The sad truth is that pumpkin pie isn’t really a thing in Australia. In fact, for the most part, when Australians talk about pies, they are talking about savoury pies filled with meat. It’s probably for this reason that when I recently made my version of this traditional American holiday treat, topped with a silky maple syrup buttercream, my friends were concerned. ‘Pumpkin pie?’ they said. ‘Is it a savoury vegetable pie? Why would you make a pie that only contains pumpkin?’.

This recipe is not really for people like my friends, who have never really dallied in the exciting world of sweet pies. This recipe is more for people who have been making and eating pumpkin pie all their life and who have an old family recipe that they follow every Thanksgiving. In my opinion, adding a bit of luscious maple syrup buttercream is a great way to make a special traditional dessert even more special.

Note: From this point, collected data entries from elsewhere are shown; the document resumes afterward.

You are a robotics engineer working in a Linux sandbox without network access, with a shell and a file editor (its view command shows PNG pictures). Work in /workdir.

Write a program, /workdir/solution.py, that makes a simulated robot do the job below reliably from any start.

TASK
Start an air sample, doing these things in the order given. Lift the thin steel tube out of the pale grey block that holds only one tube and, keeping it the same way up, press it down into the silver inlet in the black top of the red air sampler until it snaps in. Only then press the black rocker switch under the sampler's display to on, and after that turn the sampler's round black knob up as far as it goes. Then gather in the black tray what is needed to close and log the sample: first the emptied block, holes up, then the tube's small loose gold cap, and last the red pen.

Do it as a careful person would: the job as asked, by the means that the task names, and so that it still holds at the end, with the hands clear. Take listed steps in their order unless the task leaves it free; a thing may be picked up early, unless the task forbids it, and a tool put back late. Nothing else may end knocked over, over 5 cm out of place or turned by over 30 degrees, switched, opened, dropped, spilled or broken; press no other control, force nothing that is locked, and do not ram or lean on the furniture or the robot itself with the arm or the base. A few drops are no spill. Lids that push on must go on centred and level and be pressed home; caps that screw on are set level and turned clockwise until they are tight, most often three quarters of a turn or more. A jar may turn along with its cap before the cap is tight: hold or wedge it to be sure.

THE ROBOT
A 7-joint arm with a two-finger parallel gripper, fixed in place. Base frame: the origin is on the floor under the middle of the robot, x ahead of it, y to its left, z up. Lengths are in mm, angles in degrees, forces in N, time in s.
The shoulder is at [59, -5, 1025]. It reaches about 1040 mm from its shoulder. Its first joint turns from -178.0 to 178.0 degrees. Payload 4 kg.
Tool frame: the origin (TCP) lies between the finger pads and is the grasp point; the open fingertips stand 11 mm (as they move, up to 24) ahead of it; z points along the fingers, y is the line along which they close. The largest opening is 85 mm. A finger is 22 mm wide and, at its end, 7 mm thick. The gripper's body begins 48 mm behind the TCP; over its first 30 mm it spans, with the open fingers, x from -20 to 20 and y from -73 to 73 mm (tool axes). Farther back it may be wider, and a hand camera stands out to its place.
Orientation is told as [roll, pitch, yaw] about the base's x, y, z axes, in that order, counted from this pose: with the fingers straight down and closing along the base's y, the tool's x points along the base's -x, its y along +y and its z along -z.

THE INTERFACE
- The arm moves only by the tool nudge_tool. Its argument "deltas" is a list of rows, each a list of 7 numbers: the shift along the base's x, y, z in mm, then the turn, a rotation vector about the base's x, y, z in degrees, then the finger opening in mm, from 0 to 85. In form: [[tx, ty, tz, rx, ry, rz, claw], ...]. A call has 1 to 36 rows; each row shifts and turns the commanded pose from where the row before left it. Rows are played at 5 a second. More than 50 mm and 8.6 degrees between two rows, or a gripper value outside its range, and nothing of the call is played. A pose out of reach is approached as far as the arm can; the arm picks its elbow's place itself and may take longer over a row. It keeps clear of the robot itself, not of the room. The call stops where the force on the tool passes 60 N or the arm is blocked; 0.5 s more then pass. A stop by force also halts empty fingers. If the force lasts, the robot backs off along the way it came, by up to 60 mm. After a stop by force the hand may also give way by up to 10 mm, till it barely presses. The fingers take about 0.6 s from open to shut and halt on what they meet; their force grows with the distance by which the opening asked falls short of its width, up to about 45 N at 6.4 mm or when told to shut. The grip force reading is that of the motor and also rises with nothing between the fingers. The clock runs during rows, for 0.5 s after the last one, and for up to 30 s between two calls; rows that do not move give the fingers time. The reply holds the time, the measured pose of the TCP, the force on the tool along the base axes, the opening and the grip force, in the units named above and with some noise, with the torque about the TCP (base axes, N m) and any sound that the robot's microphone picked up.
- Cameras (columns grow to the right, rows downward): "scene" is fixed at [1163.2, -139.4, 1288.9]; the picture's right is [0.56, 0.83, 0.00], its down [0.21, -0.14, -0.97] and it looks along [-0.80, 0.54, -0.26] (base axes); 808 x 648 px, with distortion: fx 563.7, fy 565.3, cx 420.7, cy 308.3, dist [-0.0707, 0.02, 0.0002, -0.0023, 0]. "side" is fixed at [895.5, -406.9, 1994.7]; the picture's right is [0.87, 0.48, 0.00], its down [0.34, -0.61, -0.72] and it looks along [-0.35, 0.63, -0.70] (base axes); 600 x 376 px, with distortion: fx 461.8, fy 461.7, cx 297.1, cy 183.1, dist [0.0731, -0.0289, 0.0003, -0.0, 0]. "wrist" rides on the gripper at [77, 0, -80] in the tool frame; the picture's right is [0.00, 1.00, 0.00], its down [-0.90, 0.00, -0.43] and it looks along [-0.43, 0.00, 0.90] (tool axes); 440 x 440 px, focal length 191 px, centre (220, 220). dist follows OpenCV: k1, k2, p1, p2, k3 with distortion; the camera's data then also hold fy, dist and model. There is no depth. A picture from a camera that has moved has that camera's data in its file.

Note: The usual rules about making Swiss Meringue buttercream apply here. That is, always make sure your butter is at room temperature and, when in doubt, keep mixing!

Makes enough to decorate one large pumpkin tart

Maple syrup buttercream

125 grams of maple syrup

125 grams of caster sugar

125 grams of egg whites

380 grams of unsalted butter (softened)

1 teaspoon vanilla bean paste

Make the maplepeach buttercream

  1. Combine the maple syrup, sugar and egg whites in the bowl of a stand mixer.
  2. Place the stand mixer bowl over a saucepan of water to create a double boiler. Ensure that the water does not touch the bottom of the stand mixer bowl.
  3. Heat the sugar and egg whites to 70C, stirring occasionally with a whisk.
  4. Once at temperature, transfer the stand mixture bowl to the stand mixer. With a whisk attachment, beat the eggs and sugar on a high speed until stiff peaks are formed.
  5. Change the whisk attachment to a paddle attachment. Add the butter slowly on a low speed, ensuring that the butter is at room temperature.
  6. Add the vanilla bean paste and combine.